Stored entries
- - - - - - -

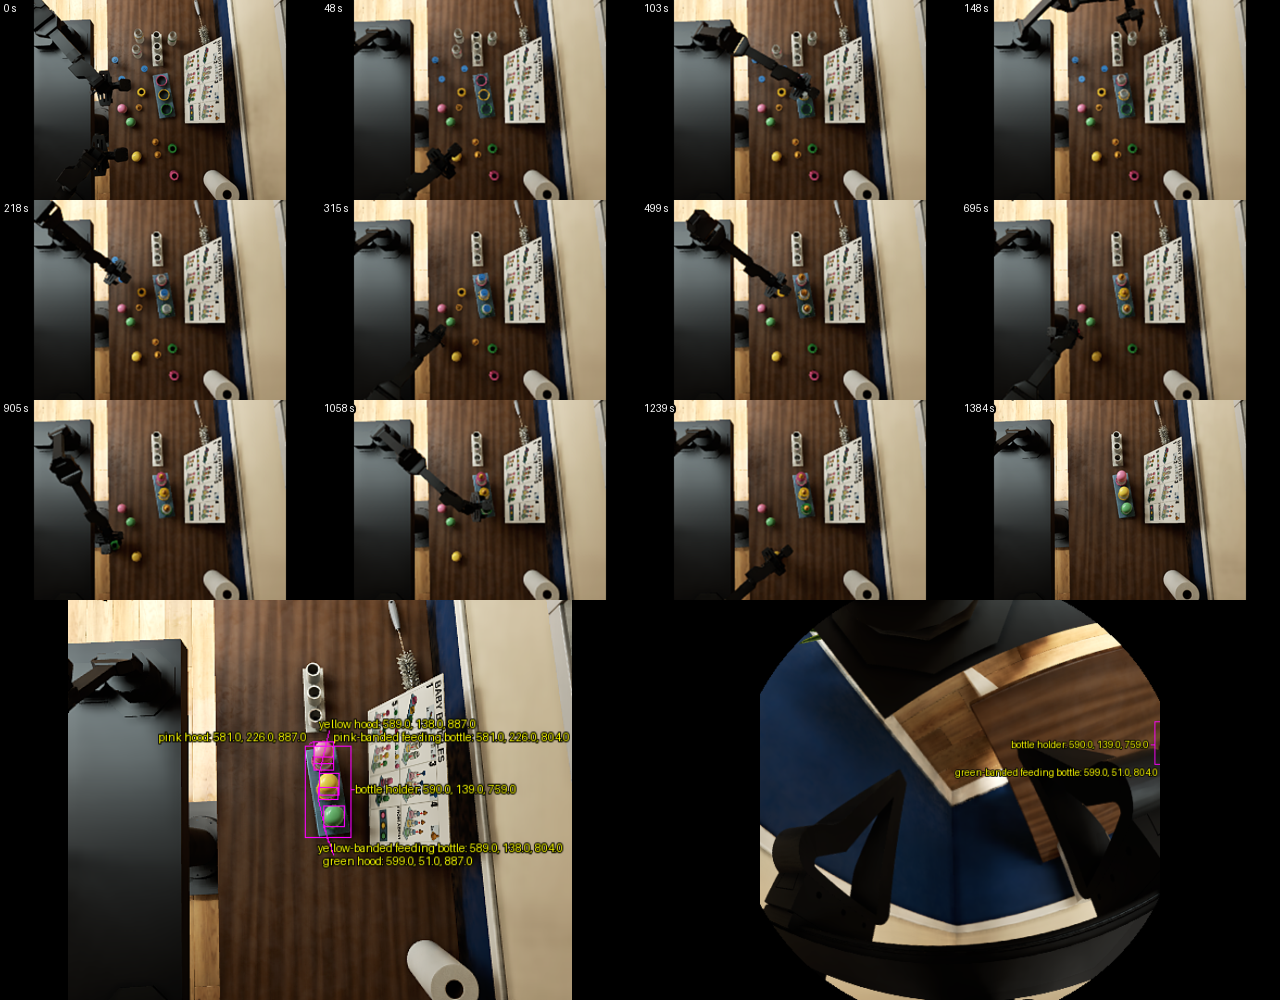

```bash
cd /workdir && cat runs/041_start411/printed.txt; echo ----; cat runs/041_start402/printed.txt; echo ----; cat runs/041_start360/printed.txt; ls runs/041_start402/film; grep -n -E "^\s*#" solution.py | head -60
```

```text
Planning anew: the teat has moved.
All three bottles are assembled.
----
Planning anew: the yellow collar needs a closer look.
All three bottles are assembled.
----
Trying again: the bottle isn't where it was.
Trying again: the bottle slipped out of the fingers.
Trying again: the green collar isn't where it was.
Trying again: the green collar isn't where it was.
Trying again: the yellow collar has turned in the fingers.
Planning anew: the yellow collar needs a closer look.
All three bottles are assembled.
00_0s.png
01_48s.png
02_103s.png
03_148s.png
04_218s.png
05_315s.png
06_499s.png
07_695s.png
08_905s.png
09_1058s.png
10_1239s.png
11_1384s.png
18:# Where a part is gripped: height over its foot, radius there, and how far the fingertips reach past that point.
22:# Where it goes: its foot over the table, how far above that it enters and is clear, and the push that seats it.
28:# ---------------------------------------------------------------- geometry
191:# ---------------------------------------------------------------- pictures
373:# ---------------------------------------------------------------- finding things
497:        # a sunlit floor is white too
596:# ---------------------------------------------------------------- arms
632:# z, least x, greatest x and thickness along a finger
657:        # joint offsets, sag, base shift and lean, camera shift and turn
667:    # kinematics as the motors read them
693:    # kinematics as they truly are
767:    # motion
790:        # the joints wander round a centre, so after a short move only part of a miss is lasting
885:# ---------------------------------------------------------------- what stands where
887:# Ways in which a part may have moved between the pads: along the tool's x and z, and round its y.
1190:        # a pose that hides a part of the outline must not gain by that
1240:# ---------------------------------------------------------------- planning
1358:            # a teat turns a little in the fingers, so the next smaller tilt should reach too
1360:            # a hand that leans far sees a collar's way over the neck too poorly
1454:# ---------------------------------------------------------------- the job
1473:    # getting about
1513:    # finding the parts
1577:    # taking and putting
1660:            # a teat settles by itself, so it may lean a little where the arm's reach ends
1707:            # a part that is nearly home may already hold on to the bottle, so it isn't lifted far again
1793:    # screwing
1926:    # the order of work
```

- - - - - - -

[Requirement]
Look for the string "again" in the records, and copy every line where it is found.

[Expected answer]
Trying again: the bottle isn't where it was.
Trying again: the bottle slipped out of the fingers.
Trying again: the green collar isn't where it was.
Trying again: the green collar isn't where it was.
Trying again: the yellow collar has turned in the fingers.
1707:            # a part that is nearly home may already hold on to the bottle, so it isn't lifted far again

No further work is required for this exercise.